Кто же был этот соглядатай? Возможно, и Мария Кристина, а может быть, она лишь его олицетворение. Разумеется, — она и сама этого не скрывала Мария Кристина в каждой скульптуре Васко отыщет доказательства измены, не связанные с ней мысли и переживания. Начало расследования предвещала скованность, которая мешала ему перейти от эскиза к окончательному варианту. Любая определенность казалась ему оскорбительной для Марии Кристины, способной разжечь в ней злобу. И он ждал и боялся часа, когда она начнет дознание.

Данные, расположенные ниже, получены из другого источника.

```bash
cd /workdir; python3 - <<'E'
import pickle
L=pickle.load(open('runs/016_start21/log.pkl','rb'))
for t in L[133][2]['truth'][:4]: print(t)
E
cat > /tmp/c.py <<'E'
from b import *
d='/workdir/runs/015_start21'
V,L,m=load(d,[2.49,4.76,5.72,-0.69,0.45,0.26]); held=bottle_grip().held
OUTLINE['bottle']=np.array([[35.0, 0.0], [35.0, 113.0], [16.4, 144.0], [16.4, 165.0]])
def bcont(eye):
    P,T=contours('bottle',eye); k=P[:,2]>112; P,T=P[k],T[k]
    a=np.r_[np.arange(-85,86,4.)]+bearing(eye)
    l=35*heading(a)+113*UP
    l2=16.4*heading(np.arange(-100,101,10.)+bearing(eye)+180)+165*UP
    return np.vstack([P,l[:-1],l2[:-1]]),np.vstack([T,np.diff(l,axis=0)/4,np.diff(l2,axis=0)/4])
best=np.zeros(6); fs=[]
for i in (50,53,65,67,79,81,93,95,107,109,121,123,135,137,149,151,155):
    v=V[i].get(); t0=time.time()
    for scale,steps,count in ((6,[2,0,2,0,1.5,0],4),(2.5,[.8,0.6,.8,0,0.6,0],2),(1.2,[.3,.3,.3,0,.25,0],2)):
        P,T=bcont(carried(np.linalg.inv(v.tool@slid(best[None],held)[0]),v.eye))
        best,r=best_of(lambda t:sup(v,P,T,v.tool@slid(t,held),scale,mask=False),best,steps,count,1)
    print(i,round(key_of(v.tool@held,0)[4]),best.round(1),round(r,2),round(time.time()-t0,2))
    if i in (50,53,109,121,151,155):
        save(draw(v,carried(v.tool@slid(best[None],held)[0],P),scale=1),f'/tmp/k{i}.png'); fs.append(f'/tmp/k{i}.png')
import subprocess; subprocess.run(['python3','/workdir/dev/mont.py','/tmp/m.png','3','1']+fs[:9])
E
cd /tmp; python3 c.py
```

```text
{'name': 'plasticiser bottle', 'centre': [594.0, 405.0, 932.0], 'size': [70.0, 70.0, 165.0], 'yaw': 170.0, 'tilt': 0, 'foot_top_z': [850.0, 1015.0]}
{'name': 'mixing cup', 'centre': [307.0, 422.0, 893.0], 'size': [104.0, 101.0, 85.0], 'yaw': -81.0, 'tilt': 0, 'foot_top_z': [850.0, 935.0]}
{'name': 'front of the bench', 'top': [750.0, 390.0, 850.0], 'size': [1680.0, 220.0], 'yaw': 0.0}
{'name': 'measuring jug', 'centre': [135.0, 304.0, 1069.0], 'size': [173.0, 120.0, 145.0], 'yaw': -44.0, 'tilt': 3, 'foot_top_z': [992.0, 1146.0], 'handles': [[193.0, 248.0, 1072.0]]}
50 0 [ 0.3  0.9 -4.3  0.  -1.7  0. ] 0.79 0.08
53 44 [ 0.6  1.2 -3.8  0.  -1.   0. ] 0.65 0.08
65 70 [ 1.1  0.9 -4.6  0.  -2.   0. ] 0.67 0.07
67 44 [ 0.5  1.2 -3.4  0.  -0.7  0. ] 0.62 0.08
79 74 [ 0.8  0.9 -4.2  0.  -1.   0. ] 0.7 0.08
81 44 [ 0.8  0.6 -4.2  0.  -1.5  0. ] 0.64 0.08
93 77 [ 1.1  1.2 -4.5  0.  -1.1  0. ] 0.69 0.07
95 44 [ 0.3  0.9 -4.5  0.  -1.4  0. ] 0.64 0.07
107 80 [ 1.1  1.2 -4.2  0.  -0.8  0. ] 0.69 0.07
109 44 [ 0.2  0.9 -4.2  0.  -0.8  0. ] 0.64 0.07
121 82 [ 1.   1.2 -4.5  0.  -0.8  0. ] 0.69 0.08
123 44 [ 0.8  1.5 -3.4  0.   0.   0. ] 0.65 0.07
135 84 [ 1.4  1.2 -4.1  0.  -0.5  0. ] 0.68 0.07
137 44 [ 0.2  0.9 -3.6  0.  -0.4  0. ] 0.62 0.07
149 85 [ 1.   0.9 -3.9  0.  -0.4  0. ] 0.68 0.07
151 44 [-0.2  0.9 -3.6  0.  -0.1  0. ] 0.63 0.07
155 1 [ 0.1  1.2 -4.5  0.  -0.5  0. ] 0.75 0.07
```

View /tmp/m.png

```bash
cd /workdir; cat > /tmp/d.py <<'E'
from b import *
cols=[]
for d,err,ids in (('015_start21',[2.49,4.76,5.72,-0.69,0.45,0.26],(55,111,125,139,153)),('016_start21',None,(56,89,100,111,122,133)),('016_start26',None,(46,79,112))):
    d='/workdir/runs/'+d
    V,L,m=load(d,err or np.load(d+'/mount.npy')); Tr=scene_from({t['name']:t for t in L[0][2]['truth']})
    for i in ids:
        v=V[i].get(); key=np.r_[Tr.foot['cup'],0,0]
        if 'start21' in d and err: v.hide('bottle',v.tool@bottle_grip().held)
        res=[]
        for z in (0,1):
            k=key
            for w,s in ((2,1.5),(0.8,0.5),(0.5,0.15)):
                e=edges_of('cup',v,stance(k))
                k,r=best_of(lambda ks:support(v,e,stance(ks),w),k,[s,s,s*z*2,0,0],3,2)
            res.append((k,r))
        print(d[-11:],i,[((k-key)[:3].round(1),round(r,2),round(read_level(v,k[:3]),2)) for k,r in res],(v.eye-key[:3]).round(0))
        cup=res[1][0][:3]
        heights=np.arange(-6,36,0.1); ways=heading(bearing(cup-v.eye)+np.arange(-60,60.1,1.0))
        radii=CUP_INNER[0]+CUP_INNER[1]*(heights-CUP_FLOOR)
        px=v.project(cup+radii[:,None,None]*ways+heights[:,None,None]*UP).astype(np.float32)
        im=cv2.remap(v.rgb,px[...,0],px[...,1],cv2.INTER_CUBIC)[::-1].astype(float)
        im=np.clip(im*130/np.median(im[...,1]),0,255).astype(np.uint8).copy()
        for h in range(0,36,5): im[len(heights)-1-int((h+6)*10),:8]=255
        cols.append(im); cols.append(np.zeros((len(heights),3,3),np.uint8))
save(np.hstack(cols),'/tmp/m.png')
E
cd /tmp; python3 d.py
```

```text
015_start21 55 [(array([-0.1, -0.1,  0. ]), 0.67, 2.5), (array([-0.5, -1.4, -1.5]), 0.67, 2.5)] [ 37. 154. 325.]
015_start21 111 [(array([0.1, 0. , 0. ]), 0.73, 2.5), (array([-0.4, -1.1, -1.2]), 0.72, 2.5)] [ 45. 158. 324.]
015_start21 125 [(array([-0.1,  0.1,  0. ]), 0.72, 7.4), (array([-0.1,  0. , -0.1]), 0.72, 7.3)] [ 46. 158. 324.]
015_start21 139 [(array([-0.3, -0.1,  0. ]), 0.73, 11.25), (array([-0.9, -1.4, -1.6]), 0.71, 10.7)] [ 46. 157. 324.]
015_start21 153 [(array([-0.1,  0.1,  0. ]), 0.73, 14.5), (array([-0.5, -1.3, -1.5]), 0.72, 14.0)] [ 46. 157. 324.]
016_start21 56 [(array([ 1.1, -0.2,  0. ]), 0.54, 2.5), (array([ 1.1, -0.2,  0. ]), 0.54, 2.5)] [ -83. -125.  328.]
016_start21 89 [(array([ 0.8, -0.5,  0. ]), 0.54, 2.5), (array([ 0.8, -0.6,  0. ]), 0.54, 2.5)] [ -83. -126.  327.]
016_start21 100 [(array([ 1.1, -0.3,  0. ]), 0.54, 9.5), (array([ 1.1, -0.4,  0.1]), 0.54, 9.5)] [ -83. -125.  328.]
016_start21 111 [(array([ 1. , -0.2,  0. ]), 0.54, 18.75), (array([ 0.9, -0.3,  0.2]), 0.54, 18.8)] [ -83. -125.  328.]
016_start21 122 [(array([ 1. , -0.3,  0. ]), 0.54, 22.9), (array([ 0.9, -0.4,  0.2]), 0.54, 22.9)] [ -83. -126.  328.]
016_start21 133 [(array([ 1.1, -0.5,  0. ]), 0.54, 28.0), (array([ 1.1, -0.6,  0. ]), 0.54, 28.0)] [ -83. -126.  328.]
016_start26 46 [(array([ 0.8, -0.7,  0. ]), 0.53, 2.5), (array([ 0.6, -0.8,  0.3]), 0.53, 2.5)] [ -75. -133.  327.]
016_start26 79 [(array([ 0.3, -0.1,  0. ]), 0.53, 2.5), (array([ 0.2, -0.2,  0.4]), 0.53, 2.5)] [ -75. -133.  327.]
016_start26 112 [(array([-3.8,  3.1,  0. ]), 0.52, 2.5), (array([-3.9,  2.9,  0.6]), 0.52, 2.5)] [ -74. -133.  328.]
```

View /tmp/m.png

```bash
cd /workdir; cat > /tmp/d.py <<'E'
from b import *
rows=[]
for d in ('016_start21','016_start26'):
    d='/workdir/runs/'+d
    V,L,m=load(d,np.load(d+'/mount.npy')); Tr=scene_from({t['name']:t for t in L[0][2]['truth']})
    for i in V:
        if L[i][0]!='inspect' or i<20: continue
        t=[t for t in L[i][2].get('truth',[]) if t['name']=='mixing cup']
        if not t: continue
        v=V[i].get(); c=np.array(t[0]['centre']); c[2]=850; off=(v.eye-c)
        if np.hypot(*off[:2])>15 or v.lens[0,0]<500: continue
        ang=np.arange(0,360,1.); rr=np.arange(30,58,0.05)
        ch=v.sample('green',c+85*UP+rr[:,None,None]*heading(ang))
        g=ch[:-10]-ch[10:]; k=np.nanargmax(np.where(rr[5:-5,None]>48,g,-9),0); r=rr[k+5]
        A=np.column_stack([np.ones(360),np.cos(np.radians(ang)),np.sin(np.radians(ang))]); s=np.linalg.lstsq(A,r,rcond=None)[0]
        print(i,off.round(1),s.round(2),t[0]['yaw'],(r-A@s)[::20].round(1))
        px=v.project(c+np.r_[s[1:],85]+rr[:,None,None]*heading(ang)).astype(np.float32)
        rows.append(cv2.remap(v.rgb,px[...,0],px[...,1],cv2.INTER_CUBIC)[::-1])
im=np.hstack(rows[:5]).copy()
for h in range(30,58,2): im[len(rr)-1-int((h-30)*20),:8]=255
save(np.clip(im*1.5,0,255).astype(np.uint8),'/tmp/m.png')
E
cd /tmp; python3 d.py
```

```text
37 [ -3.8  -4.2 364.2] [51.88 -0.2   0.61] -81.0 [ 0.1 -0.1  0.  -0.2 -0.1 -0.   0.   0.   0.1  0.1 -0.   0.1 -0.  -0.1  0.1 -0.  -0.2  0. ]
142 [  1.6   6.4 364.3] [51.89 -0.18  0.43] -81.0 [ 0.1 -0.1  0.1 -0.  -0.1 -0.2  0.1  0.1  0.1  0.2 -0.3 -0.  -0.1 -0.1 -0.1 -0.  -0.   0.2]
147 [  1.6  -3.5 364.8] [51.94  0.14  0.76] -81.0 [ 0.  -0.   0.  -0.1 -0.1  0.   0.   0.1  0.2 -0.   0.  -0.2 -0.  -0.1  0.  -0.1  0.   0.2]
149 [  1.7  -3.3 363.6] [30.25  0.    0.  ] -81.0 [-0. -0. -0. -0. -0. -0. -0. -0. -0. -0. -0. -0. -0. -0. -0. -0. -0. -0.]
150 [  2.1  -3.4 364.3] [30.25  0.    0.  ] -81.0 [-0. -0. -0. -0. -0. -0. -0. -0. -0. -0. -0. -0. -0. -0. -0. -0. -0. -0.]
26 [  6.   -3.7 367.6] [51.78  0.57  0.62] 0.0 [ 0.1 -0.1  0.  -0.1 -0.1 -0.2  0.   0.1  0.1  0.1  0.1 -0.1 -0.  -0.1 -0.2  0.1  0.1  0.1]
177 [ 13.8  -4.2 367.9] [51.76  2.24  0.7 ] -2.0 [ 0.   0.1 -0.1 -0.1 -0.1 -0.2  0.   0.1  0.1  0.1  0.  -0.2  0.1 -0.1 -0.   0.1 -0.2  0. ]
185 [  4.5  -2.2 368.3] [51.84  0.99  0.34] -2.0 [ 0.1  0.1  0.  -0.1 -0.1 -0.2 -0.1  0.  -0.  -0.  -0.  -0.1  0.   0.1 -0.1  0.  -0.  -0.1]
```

Как-то он создал несколько скульптур, изображающих женское тело, и выставил их в известной галерее — тела эти, болезненно пышные или снедаемые худобой и не скрывающие самого интимного, очевидно, косвенно свидетельствовали о деградации самого художника, так что Мария Кристина, еще не осмотрев всей экспозиции, громко заявила:
— Прелестная выставка задов! Ты ненавидишь женщин, Васко. Значит, мы кажемся тебе такими? Только вот в этой, которую точно распяли и она отдается, словно идет на муку, только в ней что-то есть… Кого ты имел в виду и почему выделил ее среди других?
Она постояла перед каждой скульптурой, улыбаясь своей двусмысленной улыбкой, которую одинаково можно было счесть и горькой, и презрительной, и, подняв бровь, вынесла наконец приговор:
— Эту коллекцию следовало бы показать психоаналитику. Скажи мне, Васко, ты ненавидишь всех женщин или только меня?